Fortunately, he can just go down the hall to the 33-year-old Mr. Carneal. “He just knows. Kids know,” Mr. Wagner said.
Along with helping a co-worker transfer music from one mobile device to another, Mr. Carneal said he has often been summoned to desks to troubleshoot. A common query, he said: “What’s this popping up on the screen? Am I allowed to touch this?”
“It’s head-scratching moments,” he said.
While getting interrupted with tech questions isn’t always welcome, young people are often pleased to help and see a plus: more face-time with their superiors.
In Maryland, Ms. Schurick , the law clerk, said the new computer system at the courthouse has prompted more interaction with her boss, a judge more than twice her age.
“Lately, it’s been a lot of over-the-shoulder interactions, showing her step by step on the computer,” said Ms. Schurick, who has been clicking on keyboards since elementary school.
Of course, the passing of wisdom can go both ways.
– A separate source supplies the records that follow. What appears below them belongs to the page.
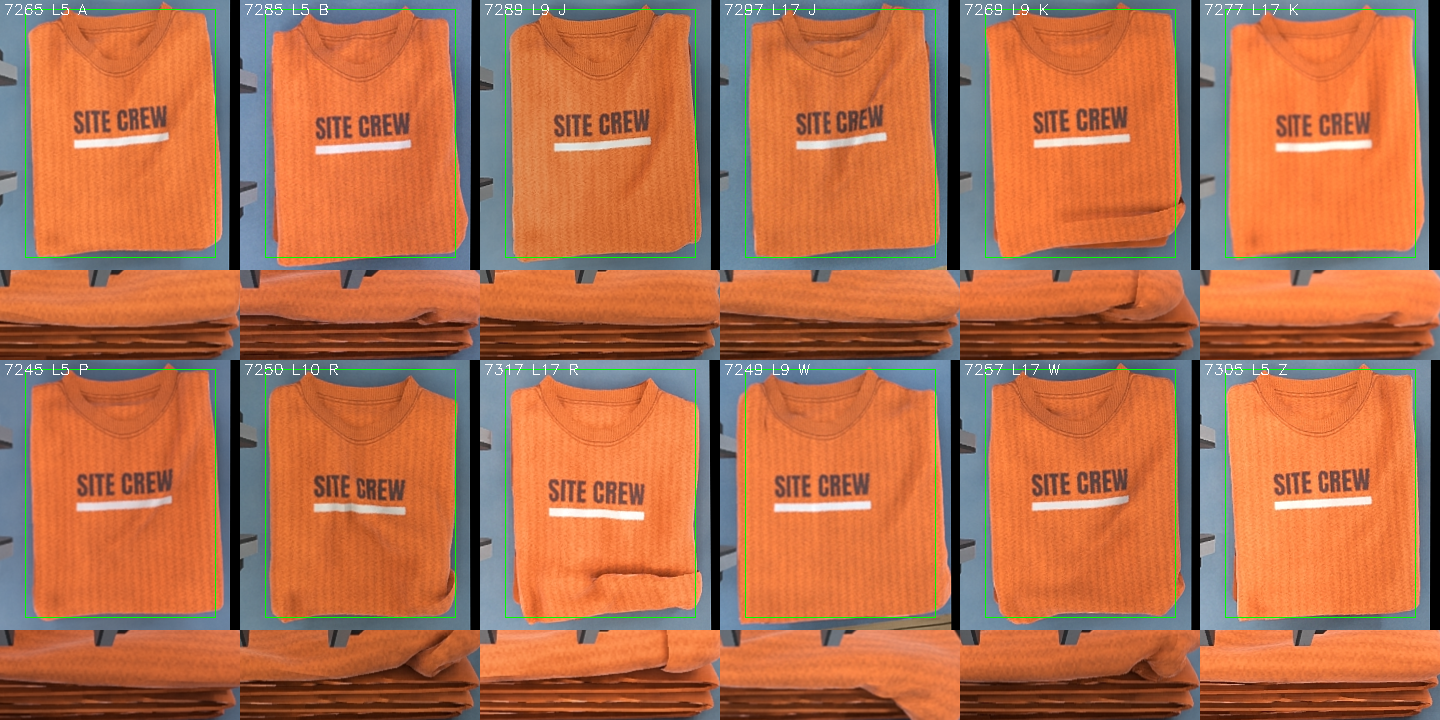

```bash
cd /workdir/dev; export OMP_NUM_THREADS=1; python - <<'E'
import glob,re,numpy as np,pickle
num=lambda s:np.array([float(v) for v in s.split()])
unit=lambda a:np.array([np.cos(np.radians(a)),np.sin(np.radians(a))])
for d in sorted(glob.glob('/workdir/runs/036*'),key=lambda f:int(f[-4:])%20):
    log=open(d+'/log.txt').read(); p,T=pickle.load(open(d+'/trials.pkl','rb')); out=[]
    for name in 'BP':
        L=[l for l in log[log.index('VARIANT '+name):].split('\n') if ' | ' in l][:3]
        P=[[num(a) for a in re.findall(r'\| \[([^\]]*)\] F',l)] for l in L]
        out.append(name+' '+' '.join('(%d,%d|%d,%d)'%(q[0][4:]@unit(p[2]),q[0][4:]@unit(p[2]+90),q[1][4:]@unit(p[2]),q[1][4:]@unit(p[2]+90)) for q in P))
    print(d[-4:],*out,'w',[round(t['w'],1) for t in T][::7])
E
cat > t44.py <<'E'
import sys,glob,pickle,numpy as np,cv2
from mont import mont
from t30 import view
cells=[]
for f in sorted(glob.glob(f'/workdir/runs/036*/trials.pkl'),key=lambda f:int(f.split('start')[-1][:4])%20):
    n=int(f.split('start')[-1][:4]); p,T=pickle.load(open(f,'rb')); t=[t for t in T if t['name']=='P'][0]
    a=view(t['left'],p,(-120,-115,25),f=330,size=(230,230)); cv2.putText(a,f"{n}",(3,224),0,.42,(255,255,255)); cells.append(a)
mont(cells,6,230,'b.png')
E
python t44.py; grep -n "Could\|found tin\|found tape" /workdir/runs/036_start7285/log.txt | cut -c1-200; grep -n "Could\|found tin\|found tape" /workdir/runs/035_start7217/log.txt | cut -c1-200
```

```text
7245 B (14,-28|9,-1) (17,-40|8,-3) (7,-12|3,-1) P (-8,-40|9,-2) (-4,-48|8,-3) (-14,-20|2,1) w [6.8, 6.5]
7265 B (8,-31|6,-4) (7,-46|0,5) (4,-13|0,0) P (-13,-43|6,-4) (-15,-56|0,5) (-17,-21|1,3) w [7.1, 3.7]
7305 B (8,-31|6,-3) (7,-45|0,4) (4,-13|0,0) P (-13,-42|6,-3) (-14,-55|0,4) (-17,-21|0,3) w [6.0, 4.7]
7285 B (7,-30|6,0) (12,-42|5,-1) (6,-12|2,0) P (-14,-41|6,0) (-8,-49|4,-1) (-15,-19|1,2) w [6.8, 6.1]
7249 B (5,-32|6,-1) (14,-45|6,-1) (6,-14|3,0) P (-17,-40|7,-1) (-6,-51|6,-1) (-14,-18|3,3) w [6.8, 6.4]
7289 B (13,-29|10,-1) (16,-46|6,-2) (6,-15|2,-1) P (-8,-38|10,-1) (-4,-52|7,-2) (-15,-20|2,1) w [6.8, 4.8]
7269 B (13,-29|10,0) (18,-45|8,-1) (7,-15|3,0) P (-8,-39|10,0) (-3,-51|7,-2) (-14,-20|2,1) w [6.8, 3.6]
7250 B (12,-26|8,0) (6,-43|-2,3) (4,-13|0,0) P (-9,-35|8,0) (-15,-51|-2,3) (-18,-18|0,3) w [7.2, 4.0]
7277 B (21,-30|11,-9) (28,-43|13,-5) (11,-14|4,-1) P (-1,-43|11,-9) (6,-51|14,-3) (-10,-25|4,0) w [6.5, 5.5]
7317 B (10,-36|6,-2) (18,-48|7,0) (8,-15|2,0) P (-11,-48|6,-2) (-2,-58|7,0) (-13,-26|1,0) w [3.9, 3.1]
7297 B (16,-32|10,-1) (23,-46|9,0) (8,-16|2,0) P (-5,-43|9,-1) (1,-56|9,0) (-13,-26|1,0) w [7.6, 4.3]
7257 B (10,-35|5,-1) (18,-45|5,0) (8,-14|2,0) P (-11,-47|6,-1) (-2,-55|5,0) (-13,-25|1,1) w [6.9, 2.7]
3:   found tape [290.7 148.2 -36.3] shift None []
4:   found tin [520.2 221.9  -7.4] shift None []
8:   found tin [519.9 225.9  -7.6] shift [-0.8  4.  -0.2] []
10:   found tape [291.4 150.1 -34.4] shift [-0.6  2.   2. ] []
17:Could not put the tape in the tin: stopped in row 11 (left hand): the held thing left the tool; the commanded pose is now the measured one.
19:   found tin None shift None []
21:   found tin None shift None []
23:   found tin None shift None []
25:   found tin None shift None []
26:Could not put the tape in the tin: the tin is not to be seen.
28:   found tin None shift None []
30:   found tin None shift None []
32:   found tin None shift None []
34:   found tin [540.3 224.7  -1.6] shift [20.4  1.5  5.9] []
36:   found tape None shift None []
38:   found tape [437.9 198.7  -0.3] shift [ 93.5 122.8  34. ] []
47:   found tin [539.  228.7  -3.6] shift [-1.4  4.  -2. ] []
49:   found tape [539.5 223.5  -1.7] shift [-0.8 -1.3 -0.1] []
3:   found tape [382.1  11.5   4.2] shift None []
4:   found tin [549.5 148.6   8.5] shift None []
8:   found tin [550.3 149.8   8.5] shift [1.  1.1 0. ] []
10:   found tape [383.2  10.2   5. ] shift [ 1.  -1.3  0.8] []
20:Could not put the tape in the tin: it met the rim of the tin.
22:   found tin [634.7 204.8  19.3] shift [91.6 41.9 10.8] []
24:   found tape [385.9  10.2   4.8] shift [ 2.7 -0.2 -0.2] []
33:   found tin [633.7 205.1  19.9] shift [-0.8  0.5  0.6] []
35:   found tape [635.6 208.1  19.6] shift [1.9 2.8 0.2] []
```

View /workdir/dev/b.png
Earlier this year, 23-year-old Ms. Lagreca, of Northwind Strategies in Boston, was asked to send a fax to a news station whose email was down in a winter storm. “I had never done it before,” she said.
Mr. Carpman, the partner, peeked his head out of his office to witness the milestone and offer help. He guided her, teaching her to put the paper in the feeder faceup. She vaguely recognized the squawking sound of the fax machine’s dial-up connection from childhood. A small audience gathered.
“Everyone thought it was a riot,” she said.